E.T. N° 423 JANVIER-FEVRIER 1971

LES REVUES

Une nouvelle publication a commencé de paraître en 1970- : « Renaissance traditionnelle, revue d’études tradi­tionnelles ». La couverture est illustrée de l’emblème du Rite Rectifié : le Phénix. Nous avons remarqué que dans les deux premiers numéros aucune référence n’est faite à l’œuvre de Guénon ; mais nous verrons plus loin que ce silence a été rompu au n° 3. La Tradition, pour les rédac­teurs de cet organe, n’est pas un « refus de l’évolution ré­trograde ou réactionnaire » et ne doit pas demeurer « fi­gée dans un passéisme douloureusement crispé ». Il fau­drait, pensons-nous, aller plus loin encore : car la Tradi­tion véritable transcende l’ « évolution » aussi bien que le « passéisme », toutes choses lui apparaissant « présentes » et « actuelles » dans la permanence de l’éternité.

— Dans le n° de janvier, le premier article, signé « René Désaguliers », est intitulé : « Notes sur le serment maçonnique du premier, grade ». Ce qui nous a le plus intéressé dans cette étude, soigneusement rédigée et enrichie d’une abon­dante documentation anglaise et française, opérative et spé­culative, — ce sont les précisions apportées sur l’évolu­tion du serment dans le Régime Rectifié. L’auteur sou­ligne très bien que ce serment apportait deux innovations considérables. D’abord, le récipiendaire jurait « d’être fidèle à la Sainte religion chrétienne », ce qui n’avait ja­mais été exigé auparavant, ni en France ni en Angleterre.

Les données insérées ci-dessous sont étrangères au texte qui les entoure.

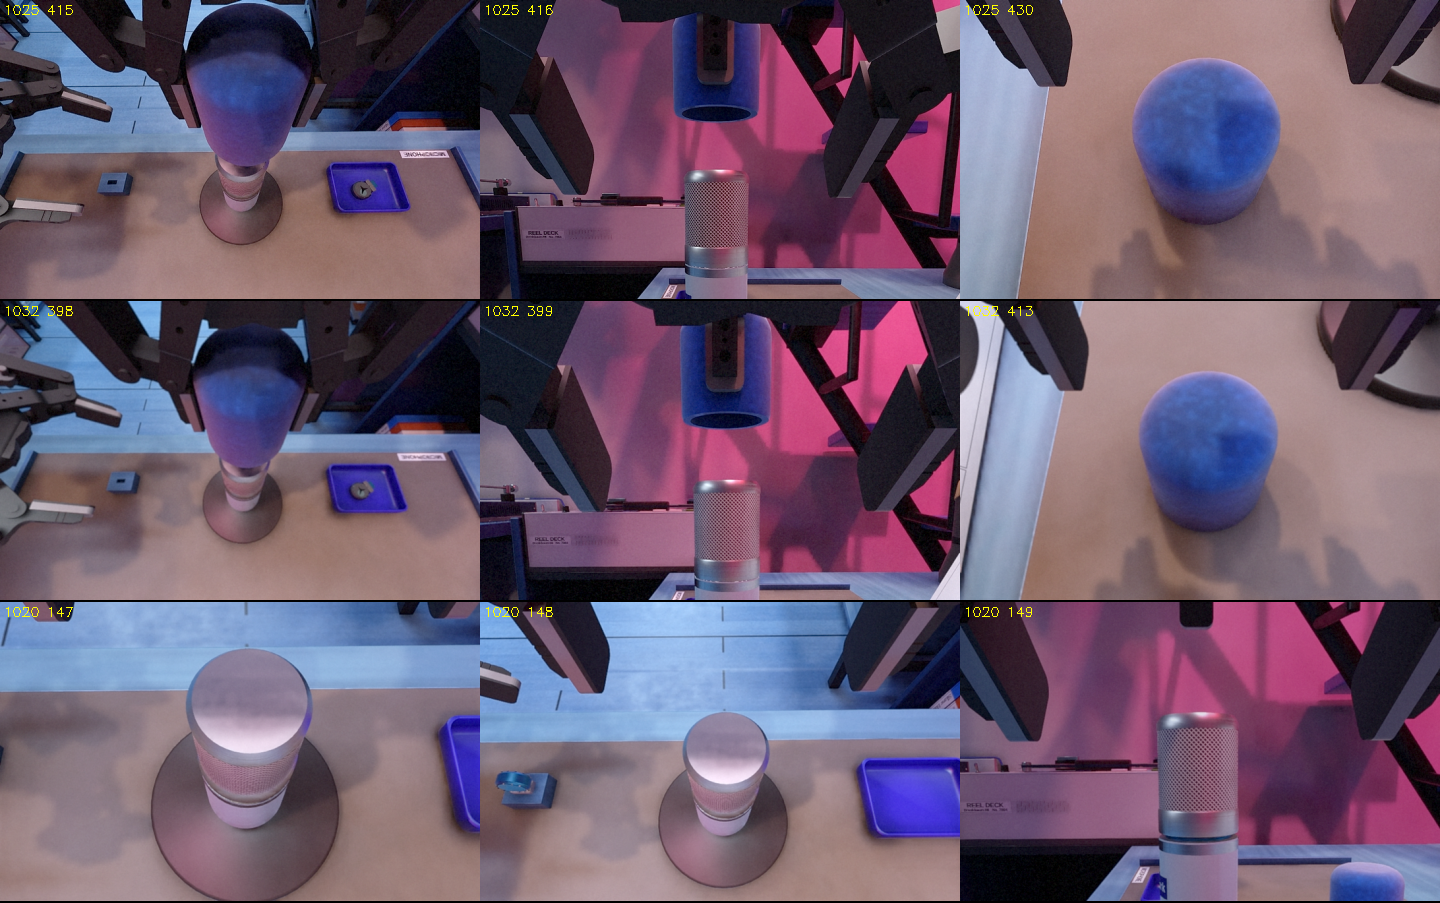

Ce point est bien mis en lumière par l’auteur pour ce qui concerne la Maçonnerie opérative, dont il reproduit les formules de serment qui nous sont parvenues et qui — la chose est à noter — sont toutes originaires de l’Ecosse. La seconde modification de Willermoz, c’est, dans la der­nière partie du serment, « la suppression complète de toute allusion aux châtiments physiques ou moraux ». On sait que ces châtiments (on disait autrefois « patiments ») ont un rapport intime avec les « signes » de chaque grade et avec les « centres subtils » de l’être humain. Willermoz semble avoir eu quelque « remords » de cette suppression car, dans l’« instruction morale » des rituels rectifiés, on a inséré un « rappel » curieux où sont évoquées les an­ciennes « pénalités » relatives à la gorge, au cœur et aux entrailles, et qui commence ainsi : « Cependant, comme l’ancienne formule du serment pourrait avoir quelque rap­port aux mystères de l’Ordre, le Convent général, en l’abo­lissant pour la pratique, arrêta néanmoins qu’elle serait conservée dans l’instruction que vous recevez mainte­nant ».

 

Dans le même n°, notons encore une « Incitation à l’étu­de du Compagnonnage », et quelques remarques sur un épisode de l’Evangile selon saint Marc : après l’arrestation du Christ, « un jeune homme le suivait, couvert seulement d’un drap. On se saisit de lui. Mais lui, lâchant le drap, se sauva tout nu ».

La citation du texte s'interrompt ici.